**The changes in the industry are like a drama in the entertainment industry, and this time, the planting system has once again set off a sensation. On the evening of November 29, two listed companies, *ST Tianshan and Meijim, issued an announcement at the same time, announcing that the chairman had lost contact.
The two companies seem to have nothing to do with each other, one is *ST Tianshan, which produces milk, and the other is Meijim, which focuses on the education sector. However, these two missing chairmen have one thing in common, they are both current executives of the Zhongzhi system. Although the announcement claimed that the reason for the loss of contact was not clear, industry insiders speculated that this was closely related to the plant explosion some time ago.

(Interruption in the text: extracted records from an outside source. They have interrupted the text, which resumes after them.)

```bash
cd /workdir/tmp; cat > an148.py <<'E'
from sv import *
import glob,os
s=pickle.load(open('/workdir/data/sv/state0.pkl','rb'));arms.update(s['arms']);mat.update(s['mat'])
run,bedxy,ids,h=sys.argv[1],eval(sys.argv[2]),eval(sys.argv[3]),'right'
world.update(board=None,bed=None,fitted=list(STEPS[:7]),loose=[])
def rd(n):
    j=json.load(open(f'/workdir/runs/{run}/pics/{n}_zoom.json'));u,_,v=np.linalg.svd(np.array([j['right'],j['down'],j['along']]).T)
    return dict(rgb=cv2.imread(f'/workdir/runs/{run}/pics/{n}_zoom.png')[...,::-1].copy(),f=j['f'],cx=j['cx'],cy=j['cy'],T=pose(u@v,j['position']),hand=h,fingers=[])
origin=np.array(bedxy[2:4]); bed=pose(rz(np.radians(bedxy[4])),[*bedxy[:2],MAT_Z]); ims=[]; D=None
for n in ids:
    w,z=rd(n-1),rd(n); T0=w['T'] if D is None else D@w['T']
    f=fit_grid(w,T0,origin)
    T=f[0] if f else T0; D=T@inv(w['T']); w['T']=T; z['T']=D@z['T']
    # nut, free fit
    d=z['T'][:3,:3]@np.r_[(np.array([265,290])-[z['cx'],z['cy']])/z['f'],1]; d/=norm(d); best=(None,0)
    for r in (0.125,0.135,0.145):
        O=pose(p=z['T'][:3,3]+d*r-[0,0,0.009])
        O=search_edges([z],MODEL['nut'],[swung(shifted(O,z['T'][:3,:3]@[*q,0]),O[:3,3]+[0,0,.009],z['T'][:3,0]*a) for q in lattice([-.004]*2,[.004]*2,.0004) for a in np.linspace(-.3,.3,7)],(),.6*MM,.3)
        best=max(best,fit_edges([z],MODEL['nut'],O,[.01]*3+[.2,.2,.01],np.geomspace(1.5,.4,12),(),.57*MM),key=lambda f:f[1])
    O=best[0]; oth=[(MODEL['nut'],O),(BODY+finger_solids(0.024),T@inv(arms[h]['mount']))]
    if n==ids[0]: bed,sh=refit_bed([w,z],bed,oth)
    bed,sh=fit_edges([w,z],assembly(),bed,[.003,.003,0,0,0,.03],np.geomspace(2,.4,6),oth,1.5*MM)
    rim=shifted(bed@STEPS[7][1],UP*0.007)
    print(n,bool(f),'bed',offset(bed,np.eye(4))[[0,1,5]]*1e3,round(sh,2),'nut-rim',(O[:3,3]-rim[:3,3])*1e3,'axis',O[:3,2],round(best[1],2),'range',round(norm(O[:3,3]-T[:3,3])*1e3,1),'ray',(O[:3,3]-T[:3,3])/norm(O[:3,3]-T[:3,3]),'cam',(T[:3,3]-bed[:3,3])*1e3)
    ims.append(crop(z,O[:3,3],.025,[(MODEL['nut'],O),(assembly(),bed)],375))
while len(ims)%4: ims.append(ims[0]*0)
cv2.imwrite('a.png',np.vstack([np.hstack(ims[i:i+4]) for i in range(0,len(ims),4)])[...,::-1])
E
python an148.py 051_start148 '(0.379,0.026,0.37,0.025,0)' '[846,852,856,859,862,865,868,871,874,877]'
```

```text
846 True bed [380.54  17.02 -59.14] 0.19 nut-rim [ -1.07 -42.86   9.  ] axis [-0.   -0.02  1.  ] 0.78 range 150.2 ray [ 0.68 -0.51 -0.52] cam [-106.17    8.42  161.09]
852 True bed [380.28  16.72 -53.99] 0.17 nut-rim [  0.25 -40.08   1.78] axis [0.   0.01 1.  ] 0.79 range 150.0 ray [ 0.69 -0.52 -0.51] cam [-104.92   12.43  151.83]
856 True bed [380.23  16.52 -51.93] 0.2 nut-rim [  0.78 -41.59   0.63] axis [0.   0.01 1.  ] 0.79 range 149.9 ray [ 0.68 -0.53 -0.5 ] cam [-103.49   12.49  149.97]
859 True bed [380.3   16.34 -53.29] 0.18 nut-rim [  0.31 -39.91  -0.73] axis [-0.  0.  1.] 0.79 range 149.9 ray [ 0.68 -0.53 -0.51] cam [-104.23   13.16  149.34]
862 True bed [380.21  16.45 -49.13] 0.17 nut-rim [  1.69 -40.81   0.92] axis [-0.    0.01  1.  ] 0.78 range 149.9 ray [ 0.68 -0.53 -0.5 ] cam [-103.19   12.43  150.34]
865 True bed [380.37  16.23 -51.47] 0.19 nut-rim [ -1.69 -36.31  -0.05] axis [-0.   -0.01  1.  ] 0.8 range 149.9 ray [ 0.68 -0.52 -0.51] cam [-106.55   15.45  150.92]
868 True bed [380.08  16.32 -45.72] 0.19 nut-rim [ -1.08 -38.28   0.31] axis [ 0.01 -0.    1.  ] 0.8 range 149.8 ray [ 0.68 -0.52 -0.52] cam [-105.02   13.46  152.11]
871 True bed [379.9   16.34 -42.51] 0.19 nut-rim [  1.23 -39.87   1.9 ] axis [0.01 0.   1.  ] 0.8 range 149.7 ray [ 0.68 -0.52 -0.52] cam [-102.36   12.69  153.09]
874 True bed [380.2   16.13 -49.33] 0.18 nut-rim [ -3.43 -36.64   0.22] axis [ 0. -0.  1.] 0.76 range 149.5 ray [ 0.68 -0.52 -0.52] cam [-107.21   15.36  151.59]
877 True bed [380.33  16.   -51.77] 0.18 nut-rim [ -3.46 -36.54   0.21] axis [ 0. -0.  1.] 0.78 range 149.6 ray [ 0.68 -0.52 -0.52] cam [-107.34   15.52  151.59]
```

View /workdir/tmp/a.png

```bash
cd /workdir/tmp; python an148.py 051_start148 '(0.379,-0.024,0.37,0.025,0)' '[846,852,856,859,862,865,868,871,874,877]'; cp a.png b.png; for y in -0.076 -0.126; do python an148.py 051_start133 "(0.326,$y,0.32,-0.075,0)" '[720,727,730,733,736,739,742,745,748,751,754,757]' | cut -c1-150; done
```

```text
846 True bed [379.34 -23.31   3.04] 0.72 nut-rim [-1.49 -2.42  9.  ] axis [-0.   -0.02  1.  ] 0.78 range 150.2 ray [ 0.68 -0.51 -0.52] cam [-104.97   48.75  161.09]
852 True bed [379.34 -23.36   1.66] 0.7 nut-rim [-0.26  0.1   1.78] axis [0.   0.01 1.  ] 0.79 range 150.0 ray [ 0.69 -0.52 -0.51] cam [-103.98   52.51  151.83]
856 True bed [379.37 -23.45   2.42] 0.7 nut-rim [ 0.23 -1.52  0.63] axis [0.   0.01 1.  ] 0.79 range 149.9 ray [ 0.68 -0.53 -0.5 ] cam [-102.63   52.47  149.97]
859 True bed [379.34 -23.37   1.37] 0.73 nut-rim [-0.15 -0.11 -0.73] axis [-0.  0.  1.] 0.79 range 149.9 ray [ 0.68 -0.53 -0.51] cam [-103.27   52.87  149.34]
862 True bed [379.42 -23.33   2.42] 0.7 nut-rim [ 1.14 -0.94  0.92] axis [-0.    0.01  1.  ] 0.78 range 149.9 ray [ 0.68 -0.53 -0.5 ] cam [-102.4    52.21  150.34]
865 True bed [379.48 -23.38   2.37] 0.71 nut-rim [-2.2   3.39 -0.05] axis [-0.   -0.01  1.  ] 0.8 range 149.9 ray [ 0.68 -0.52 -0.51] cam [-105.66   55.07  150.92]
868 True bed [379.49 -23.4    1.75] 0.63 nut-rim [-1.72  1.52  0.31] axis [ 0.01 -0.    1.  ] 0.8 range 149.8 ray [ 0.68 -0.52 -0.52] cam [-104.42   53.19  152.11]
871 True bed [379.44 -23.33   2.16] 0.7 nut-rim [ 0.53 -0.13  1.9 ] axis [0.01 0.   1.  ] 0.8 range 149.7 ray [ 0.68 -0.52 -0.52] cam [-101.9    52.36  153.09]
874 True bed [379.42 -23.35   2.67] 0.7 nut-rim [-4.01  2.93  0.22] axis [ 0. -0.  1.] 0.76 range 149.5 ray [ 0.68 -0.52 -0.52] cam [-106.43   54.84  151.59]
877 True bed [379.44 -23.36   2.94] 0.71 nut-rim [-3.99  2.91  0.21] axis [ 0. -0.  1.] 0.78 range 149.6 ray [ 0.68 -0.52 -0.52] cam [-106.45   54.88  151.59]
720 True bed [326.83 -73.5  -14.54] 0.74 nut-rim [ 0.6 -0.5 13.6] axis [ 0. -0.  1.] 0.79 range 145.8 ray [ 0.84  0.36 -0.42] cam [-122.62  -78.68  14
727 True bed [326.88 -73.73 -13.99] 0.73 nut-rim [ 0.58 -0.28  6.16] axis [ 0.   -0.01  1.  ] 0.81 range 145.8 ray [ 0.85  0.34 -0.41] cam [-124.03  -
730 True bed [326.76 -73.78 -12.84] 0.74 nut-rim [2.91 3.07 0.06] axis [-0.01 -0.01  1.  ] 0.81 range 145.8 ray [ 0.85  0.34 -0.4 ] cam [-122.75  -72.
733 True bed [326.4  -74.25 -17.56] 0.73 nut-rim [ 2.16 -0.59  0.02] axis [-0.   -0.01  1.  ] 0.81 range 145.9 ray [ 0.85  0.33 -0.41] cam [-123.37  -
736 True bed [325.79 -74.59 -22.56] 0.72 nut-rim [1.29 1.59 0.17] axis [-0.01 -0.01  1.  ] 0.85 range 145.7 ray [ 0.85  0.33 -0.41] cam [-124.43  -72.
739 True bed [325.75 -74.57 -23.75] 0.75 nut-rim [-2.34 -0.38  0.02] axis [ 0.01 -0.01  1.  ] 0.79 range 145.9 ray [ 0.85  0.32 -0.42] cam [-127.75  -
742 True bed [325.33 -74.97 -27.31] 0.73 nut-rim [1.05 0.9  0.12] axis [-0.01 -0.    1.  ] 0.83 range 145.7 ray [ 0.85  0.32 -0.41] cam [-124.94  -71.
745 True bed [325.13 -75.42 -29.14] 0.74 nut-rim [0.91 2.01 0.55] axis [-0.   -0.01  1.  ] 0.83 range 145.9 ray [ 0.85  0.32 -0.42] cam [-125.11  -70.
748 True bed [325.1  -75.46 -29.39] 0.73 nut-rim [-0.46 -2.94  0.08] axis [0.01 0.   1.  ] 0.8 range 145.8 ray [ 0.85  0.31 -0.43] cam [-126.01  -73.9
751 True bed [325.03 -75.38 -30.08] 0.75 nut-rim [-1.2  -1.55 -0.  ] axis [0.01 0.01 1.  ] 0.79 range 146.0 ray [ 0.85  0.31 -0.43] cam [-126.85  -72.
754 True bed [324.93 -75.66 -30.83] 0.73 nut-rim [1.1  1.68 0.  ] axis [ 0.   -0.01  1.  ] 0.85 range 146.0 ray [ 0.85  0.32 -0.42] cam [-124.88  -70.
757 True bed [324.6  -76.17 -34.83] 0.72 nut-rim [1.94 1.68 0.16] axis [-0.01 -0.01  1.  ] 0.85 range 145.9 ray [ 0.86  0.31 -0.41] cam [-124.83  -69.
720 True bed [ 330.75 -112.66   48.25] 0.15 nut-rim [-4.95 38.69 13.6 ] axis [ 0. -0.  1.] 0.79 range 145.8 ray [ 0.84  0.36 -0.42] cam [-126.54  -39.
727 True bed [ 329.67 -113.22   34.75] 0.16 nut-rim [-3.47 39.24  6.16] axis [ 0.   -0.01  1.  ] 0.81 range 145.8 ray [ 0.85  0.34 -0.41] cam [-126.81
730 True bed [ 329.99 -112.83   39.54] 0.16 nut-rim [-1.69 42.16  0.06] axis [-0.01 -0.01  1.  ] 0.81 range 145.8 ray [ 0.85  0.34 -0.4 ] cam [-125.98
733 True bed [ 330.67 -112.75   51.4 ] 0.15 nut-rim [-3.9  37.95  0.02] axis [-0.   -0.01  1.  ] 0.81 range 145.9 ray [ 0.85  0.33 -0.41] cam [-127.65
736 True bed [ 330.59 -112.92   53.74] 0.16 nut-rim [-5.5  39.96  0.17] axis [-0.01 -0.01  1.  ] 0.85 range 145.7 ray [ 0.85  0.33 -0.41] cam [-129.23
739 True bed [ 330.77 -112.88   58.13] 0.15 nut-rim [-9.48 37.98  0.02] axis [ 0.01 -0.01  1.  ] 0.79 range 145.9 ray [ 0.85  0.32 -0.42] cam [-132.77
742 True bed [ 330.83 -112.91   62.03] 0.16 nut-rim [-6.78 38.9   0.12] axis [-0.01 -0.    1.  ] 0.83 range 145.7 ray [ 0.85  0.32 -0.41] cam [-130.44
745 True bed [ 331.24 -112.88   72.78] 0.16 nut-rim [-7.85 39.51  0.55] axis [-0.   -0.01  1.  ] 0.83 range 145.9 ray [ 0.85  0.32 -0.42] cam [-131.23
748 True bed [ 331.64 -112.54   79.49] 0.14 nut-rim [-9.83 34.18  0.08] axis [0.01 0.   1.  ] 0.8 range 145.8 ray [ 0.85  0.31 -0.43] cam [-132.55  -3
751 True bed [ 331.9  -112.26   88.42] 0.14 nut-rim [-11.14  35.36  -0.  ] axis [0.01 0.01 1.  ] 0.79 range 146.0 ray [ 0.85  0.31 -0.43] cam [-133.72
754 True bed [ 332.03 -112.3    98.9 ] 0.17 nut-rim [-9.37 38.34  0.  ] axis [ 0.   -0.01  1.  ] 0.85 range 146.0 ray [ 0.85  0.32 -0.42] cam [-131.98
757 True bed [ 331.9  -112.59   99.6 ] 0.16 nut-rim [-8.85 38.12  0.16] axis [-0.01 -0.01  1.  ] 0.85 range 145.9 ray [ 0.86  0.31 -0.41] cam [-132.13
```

Not long ago, on the night of November 22, the storm finally broke out. Zhongzhi Enterprise Group*** issued a letter of apology to investors through the mini program, and several key points involved in the letter were shocking:
First, the company took a series of self-help measures to turn around its business difficulties, but it failedSecondly, the company's products have been in material breach of contract one after another;In addition, the company is currently facing huge debts, and after deducting the margin, there are still 420-460 billion outstanding debtsFinally, in addition to being insolvent, the company's only 200 billion assets are also difficult to recover, and investors need to be thoughtful.
The apology letter is more like a threatening letter, jaw-dropping. Initially, the court classified Zhongzhi as a civil case, but on November 25, the Beijing police directly announced that it was a criminal case, signaling that the arrest was about to begin. This means that the investors involved will change from lenders in civil cases to "non-collectors" and "non-absorbers" in criminal cases, and it will become more difficult to recover their investments and obtain compensation.
Fortunately, although the planting system involved huge losses, it did not affect ordinary investors. Among the 150,000 investors in the planting system, the minimum investment amount has also reached 3 million, which is obviously a relatively wealthy group, and for ordinary people, this is just a lively look. However, people are still curious, as China's largest private financial giant, why did the Zhongzhi system fall into such a huge crisis
This has to involve the development model of the planting system, and they have brought the profit model of "private equity investment + market value management" to the extreme. In short, the planting system promotes the development of enterprises through private equity investment, and then promotes the listing of these enterprises. Subsequently, its financial subsidiaries were used to carry out internal leverage dismantling, and the limited funds were continuously amplified through the flow of capital. Through the capital operation between subsidiaries and grandchildren, combined with their own voice in the capital market, they continue to hype up the concept, rapidly push up the market value of listed companies, and finally cash out at the highest point of market value to achieve profitability.
However, the economic environment has changed in recent years, and this model is prone to problems. For example, the chairman of the Meijim who lost contact this time, the planting system took over at the climax of the concept of early education, with a purchase price of nearly 40 yuan, and now due to policy adjustment and education rectification, the stock price has fallen to 34 yuan, directly causing huge losses.
The loss of such a small project is already shocking, not to mention the large real estate project, and the final accumulated loss may reach hundreds of billions. Moreover, it is difficult to recover the investment in such projects, which leads to insolvency and eventually has to explode.
The thinking triggered by this Sino-planting turmoil is not only limited to capacity and investment risks, but also involves some deep-seated problems in China's financial system. The collapse of Zhongzhi's development model, once one of China's largest private financial giants, could be symptomatic of a larger systemic problem.
In the past, the company relied on a profit model of private equity investment and market value management, but this model is becoming increasingly fragile in the current economic environment. Changes in the regulatory environment, adjustments in macroeconomic policies, and changes in the domestic and foreign investment environment have all had an impact on this highly financialized mode of operation.
Another issue worth paying attention to is whether the profit model of the planting system reflects some structural problems in China's financial market. Excessive leverage, liquidity problems with internal funds, and market manipulation may be the challenges facing the current financial markets. This is not just a case of the Chinese planting system, but also the direction that the entire financial system needs to review and adjust.
And in this turmoil, investors have become the most direct victims. Investors in the planting system once had high hopes, but now they are in huge economic trouble. This raises questions about the transparency of financial markets, the protection of investors' rights and the effectiveness of the financial regulatory system. How to maintain the vitality of the financial market while strengthening supervision and protecting the legitimate rights and interests of investors has become an urgent problem to be solved.
Finally, the fall of the Chinese plant system may also give rise to a deep rethinking in the financial industry. Should the model of the past, which relied on high leverage and market capitalization management, be revisited?Should financial institutions pay more attention to risk management and social responsibility while pursuing profits?Behind this turmoil, there may be some warnings and enlightenments for the future development of China's financial system.